If you have children or dependants, it’s even more important that you make a valid Will early and plan for their future. Perhaps most importantly, your Will should appoint guardians to look after your children should their parents die. If you do not specify guardians in a valid Will, the court will decide who will bring up your minor children.

You might see your stepchildren and foster children as the same as your own natural children but they are excluded from inheriting under the Intestacy Rules. Instead they would be forced to make a claim under the Inheritance (Provision for Family and Dependants) Act 1975, incurring significant stress, time and cost. The best way to provide for them is to name them as beneficiaries in your Will.

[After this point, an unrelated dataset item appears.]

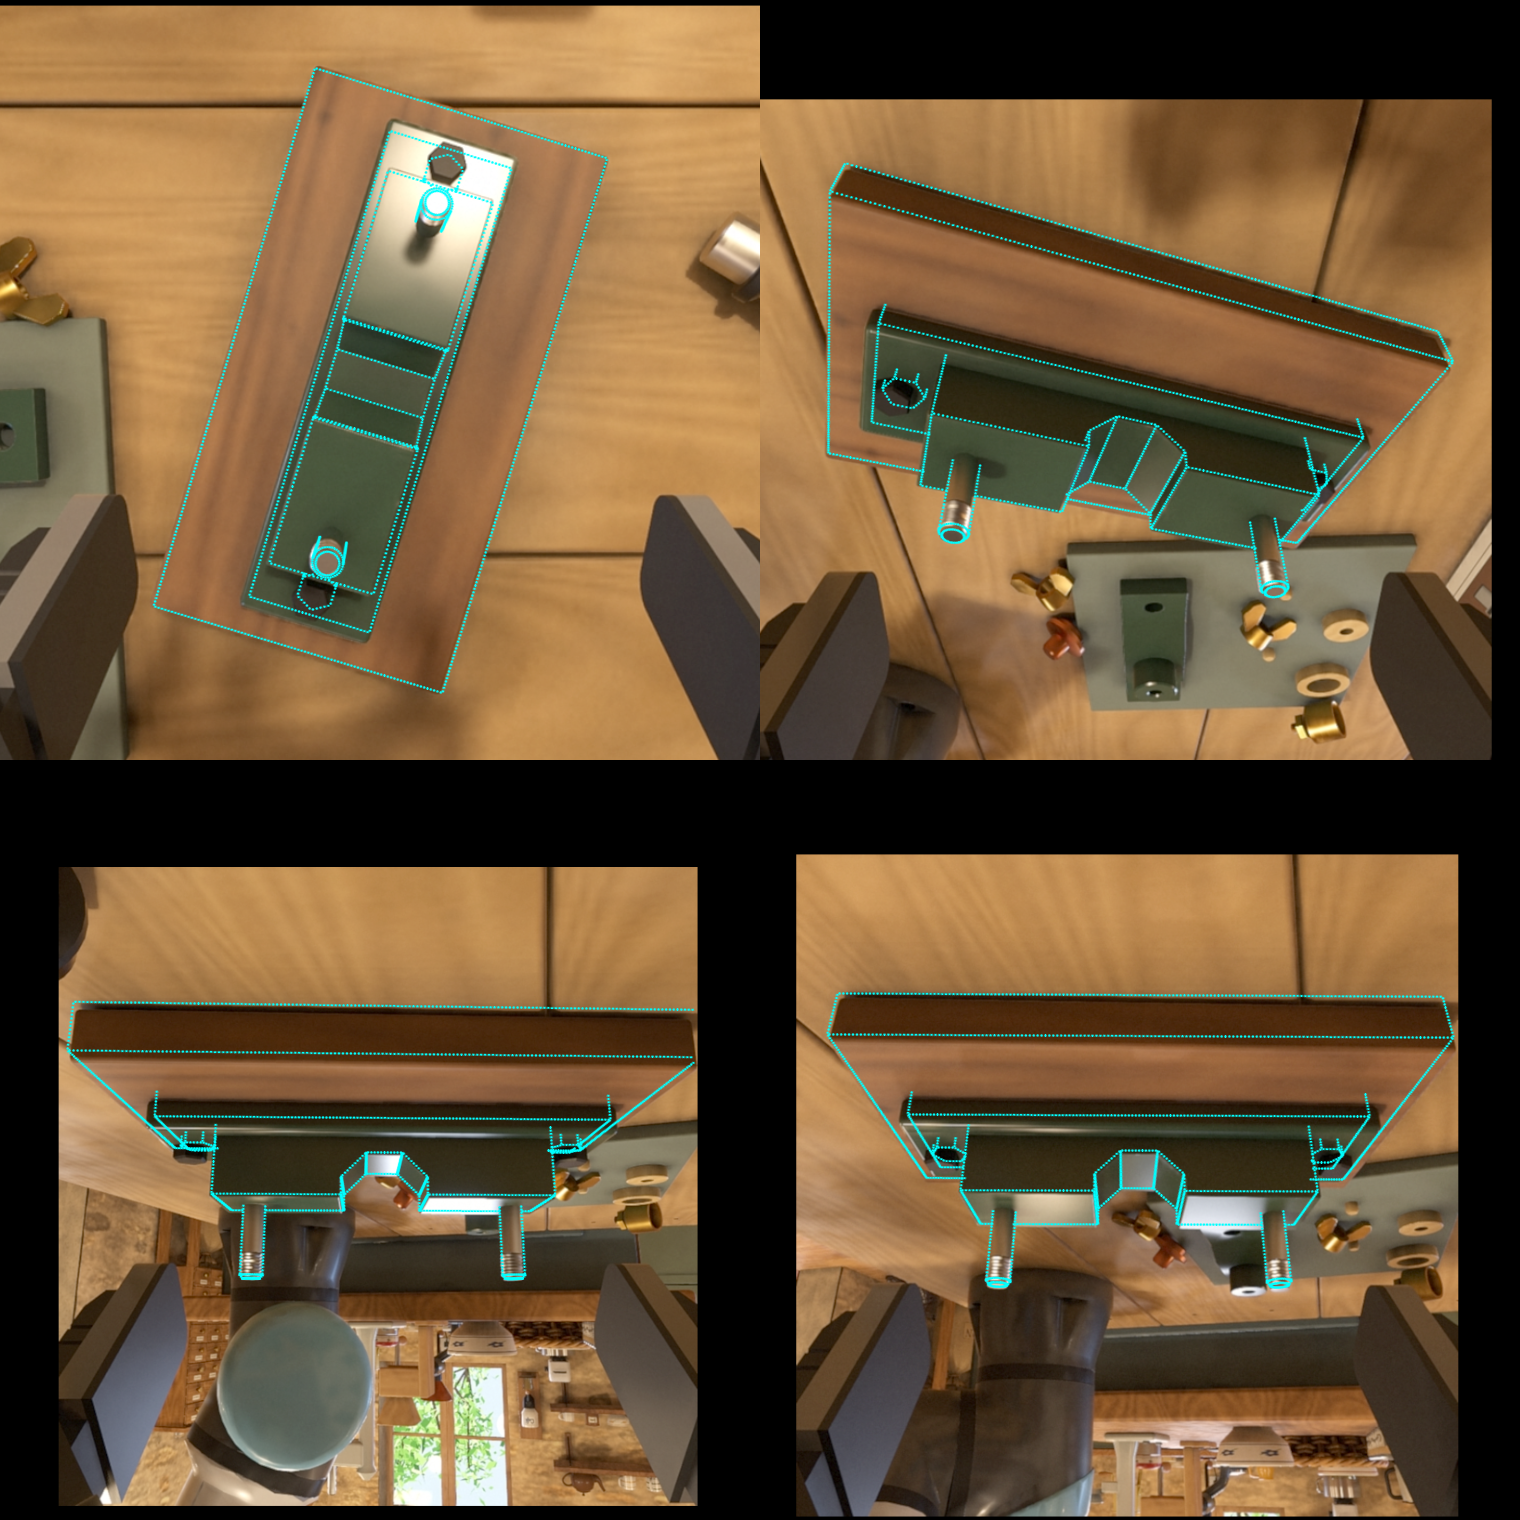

3. Jointly owned property?

Any jointly owned property will go to the surviving joint-owner upon death of the other joint-owner. This is the typical situation for couples owning a house together. If you own your home as joint tenants with your partner, they will automatically inherit your share of the property on your death. Therefore it does not need to go through the Intestacy Rules.

If you want anything else to happen to your share of property, including having it protected in trust, you will need to put in place the appropriate planning.

4. Wasting your legacy

Former Labour Chancellor Roy Jenkins famously described Inheritance Tax (IHT) as “a voluntary levy paid by those who distrust their heirs more than they dislike the Inland Revenue.” Although this might be overstating it, proper estate planning can certainly mitigate IHT, leaving more for your preferred beneficiaries.

There are other risks that can erode the wealth you can pass on, such as care fees and legal disputes, but appropriate planning can mitigate these too.

So, whilst you might feel too busy living to plan for death, spare a thought for those you leave behind and choose to leave a legacy, not a liability.